Certamente ci sarà stata un’atavica devozione familiare per questo Santo, che è protettore contro la morte improvvisa, dato che così un giorno lui concluse la sua vita terrena, il 10 Novembre del 1608, alla veneranda età di anni 87.
In verità, quando nacque, suo padre Giovanni Avellino gli impose il nome di Lancellotto. Ma lui, quando decise di lasciare la brillante carriera forense per entrare nella congregazione dei Teatini, prontamente lo cambiò con quello di Andrea, l’apostolo della croce. Bontà sua. Altrimenti oggi potrei chiamarmi Lancellotto,che , con tutto il rispetto, non è che mi piaccia granchè. Lancellotto Maria Goffredo, per la precisione, dato che il mio secondo nome lo pretese mia madre, mentre il terzo, secondo gli usi di famiglia, mi spettava d’obbligo, essendo nato nel giorno di tale santo.

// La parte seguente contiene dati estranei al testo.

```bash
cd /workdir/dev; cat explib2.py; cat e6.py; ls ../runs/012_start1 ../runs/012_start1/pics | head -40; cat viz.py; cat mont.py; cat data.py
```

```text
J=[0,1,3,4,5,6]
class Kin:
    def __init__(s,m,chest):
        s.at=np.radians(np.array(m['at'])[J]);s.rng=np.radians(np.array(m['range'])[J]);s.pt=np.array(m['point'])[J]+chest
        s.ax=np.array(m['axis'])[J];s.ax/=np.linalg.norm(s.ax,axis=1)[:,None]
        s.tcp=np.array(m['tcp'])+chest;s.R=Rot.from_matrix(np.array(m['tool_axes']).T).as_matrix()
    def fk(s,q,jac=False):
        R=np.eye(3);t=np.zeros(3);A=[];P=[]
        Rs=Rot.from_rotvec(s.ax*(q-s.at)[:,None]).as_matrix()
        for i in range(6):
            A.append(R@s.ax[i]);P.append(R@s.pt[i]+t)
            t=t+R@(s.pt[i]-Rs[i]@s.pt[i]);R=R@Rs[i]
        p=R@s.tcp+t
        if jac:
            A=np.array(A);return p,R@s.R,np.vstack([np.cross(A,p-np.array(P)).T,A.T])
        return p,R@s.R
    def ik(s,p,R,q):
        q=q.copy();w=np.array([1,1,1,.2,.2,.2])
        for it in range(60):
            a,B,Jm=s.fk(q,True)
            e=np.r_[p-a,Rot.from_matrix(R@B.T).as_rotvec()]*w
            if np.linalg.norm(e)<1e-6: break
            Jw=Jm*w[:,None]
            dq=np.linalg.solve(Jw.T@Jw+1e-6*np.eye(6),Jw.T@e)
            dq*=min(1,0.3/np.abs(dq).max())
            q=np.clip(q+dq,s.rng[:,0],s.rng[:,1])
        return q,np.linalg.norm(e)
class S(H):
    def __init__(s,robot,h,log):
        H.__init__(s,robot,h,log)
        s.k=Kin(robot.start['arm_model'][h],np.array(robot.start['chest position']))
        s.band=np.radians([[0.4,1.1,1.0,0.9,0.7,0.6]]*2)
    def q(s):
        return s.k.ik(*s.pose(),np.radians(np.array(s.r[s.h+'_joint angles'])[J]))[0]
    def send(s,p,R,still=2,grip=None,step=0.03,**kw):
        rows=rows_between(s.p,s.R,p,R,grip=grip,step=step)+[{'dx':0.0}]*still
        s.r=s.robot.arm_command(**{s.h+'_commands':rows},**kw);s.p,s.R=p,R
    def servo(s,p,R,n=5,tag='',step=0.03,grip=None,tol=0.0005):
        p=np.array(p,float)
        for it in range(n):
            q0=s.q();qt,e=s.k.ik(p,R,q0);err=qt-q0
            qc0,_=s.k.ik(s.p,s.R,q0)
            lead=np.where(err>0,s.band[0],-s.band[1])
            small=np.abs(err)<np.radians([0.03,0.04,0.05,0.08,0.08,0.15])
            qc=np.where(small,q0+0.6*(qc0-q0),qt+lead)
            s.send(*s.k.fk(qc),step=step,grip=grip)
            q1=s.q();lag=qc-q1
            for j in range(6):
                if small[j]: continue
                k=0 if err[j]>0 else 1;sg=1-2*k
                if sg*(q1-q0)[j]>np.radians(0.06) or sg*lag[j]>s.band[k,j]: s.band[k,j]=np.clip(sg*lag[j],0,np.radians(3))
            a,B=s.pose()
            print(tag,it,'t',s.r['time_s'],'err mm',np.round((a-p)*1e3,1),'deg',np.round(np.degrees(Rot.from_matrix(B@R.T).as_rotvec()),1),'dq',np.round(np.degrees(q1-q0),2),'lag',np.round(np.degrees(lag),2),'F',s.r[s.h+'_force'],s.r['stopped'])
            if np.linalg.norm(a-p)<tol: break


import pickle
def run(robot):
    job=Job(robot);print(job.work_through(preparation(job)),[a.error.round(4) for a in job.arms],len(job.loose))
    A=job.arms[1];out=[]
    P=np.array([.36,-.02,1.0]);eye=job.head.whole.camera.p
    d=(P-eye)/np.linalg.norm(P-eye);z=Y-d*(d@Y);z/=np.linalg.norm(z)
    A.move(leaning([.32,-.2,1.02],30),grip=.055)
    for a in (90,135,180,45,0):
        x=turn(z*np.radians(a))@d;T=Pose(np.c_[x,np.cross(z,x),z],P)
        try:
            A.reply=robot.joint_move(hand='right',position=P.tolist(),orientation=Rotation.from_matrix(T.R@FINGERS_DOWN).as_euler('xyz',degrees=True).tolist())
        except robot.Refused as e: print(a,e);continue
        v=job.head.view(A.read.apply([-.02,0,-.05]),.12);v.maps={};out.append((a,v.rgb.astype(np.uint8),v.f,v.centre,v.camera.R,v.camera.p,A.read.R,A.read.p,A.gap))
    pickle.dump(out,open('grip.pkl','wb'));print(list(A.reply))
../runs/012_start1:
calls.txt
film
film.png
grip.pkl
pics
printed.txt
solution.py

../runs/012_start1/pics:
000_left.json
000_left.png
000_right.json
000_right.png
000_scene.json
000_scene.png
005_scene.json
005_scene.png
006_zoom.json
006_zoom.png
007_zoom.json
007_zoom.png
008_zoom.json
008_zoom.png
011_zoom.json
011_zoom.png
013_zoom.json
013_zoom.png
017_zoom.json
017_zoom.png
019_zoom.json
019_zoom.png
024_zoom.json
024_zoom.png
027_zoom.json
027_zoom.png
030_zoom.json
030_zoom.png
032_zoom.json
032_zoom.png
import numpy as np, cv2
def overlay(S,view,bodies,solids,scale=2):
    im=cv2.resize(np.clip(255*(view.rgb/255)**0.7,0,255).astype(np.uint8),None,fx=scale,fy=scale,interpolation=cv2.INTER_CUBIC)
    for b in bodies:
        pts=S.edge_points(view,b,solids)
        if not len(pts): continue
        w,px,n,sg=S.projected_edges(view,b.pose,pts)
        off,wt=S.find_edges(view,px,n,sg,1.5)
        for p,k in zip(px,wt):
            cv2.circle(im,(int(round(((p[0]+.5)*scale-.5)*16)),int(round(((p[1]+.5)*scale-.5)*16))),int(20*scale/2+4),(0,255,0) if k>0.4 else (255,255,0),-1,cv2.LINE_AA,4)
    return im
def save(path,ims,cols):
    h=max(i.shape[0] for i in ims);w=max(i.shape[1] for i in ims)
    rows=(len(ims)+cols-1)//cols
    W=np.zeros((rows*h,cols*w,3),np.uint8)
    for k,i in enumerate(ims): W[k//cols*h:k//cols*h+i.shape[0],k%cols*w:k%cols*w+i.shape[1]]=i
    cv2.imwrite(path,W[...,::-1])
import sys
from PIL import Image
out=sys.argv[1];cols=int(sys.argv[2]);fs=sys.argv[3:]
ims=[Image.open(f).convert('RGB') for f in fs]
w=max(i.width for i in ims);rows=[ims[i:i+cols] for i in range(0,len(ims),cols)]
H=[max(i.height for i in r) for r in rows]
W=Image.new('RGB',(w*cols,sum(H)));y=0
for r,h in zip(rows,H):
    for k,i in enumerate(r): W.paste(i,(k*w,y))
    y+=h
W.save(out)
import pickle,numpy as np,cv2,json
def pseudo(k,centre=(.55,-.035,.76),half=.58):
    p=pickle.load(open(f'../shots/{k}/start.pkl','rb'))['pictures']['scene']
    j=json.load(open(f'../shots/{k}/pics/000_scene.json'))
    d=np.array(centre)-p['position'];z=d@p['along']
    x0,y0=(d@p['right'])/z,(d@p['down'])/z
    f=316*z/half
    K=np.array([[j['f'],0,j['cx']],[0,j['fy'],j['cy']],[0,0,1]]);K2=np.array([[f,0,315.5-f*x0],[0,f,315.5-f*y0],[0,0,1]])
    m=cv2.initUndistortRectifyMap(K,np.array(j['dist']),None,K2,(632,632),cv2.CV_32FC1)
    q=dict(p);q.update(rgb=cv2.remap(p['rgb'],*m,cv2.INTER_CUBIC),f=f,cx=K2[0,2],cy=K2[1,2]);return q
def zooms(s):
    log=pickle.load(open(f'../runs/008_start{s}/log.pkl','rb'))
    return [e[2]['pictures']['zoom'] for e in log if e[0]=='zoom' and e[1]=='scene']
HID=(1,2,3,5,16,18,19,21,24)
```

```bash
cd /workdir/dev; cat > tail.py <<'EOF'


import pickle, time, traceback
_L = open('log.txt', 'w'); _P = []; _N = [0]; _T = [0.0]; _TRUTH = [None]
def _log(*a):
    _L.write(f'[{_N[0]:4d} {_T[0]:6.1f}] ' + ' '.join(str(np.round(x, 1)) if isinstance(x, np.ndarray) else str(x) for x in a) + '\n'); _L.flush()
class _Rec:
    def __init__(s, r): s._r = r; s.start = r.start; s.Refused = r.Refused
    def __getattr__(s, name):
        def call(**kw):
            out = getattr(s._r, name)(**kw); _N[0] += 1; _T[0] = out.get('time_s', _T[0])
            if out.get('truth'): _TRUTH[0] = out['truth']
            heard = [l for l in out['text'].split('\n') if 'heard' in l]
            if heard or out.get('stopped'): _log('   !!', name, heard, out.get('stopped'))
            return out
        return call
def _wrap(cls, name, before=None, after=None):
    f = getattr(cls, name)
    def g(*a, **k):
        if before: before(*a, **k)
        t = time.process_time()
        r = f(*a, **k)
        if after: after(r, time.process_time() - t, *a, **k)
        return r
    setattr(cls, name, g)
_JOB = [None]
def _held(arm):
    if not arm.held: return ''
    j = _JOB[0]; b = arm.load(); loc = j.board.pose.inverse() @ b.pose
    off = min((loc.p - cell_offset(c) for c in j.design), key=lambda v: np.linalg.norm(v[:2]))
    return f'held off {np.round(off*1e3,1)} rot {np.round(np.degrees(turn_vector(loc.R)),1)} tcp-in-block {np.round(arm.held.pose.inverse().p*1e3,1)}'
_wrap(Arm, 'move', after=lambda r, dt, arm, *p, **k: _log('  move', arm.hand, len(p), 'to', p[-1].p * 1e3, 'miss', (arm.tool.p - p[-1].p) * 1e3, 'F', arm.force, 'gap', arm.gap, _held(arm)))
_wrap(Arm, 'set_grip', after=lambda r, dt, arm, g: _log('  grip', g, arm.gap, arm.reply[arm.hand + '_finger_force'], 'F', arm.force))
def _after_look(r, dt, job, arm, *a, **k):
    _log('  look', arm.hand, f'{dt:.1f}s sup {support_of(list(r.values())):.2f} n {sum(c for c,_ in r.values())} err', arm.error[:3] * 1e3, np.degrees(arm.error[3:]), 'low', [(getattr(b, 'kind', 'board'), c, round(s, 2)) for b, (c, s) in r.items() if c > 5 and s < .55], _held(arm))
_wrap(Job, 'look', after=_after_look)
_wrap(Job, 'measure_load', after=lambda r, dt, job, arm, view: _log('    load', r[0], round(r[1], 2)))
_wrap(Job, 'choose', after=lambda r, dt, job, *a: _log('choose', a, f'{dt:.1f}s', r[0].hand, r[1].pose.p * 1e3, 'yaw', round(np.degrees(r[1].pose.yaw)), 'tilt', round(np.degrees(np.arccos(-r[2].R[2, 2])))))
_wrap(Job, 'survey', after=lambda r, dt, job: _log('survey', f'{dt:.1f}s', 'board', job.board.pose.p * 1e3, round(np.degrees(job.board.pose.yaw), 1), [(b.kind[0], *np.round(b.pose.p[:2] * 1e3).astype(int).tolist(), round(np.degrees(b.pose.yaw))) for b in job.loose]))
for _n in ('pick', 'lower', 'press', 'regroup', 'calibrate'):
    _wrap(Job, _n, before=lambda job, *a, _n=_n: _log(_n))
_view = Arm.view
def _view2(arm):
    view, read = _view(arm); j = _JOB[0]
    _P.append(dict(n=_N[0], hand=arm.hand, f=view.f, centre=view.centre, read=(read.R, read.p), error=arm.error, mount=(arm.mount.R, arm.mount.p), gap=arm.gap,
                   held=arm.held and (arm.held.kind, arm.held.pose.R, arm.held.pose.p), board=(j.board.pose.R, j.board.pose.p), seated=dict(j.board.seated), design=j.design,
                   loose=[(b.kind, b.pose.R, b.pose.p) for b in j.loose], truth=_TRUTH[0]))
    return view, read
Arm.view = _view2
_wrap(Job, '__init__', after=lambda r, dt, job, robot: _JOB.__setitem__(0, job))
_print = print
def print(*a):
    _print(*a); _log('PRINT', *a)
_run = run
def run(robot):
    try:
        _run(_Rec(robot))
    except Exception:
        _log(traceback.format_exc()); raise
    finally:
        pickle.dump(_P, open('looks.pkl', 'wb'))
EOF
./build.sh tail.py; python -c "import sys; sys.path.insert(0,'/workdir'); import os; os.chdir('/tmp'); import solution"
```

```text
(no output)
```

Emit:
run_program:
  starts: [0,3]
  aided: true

Per la verità, devo dire che, fino ad oggi, questo santo si è comportato molto onestamente, sia con me che con i miei antenati che hanno portato questo nome, i quali sono pure passati a miglior vita, come era loro diritto, ma senza premura, con tutta tranquillità ed avendo il tempo di passare ai distinti saluti.
Non ho mai conosciuto qualcun altro che fosse stato votato a questo santo , che a Palermo, è venerato nella chiesa di S. Giuseppe dei Teatini, ai Quattro Canti, tranne i miei antenati di cui sopra e mio nipote Andrea, al quale sua madre la mattina di un 10 Novembre di alcuni anni fa, quando evidentemente ritenne che era giunto nell’età della ragione, gli spiegò il fatto.
Avere un santo privato, di famiglia, certo non mi dispiace , ma anzi mi fa sentire un privilegiato. E ciò poi comporta il ricevere gli auguri due volte l’anno: il 10 Novembre da parte di quegli intimi che lo sanno e che sono pochini per la verità, e si sentono pure loro dei privilegiati , ed il 30 dagli altri che conoscono il Santo più famoso. E non gli puoi dare torto.
A quei tempi, i festeggiamenti per l’onomastico si chiudevano velocemente lì, quando si ricordavano di ricordarti che era la data della tua festività, che non era sempre, aggiungendoci pure un colpo di “Auguri” , che era il massimo.
Oggi invece i tempi sono cambiati ed ai festeggiamenti ci si incomincia a pensare molti giorni prima. “Quest’anno chi ci faciemu o picciriddu?” Ed effettivamente è un problema serio, perché u picciriddu già ci ha tutto, pure il superfluo. E però qualcosa gli si deve donare sempre. Gli si organizza una festa, a cui vengono invitati i suoi compagni di classe, che è d’obbligo, oltre alcuni dell’anno prima ed altri di quello dopo, nonché i bambini dei parenti e degli amici che altrimenti se la prenderebbero a male.
E quest’orda di bambini si presenta al gran completo, con grande compiacimento del festeggiato e degli organizzatori che considerano la loro partecipazione un segno di prova che u picciriddu non è proprio una peste ma anzi è amato da tutti i compagni che allegramente e volentieri partecipano alla festa.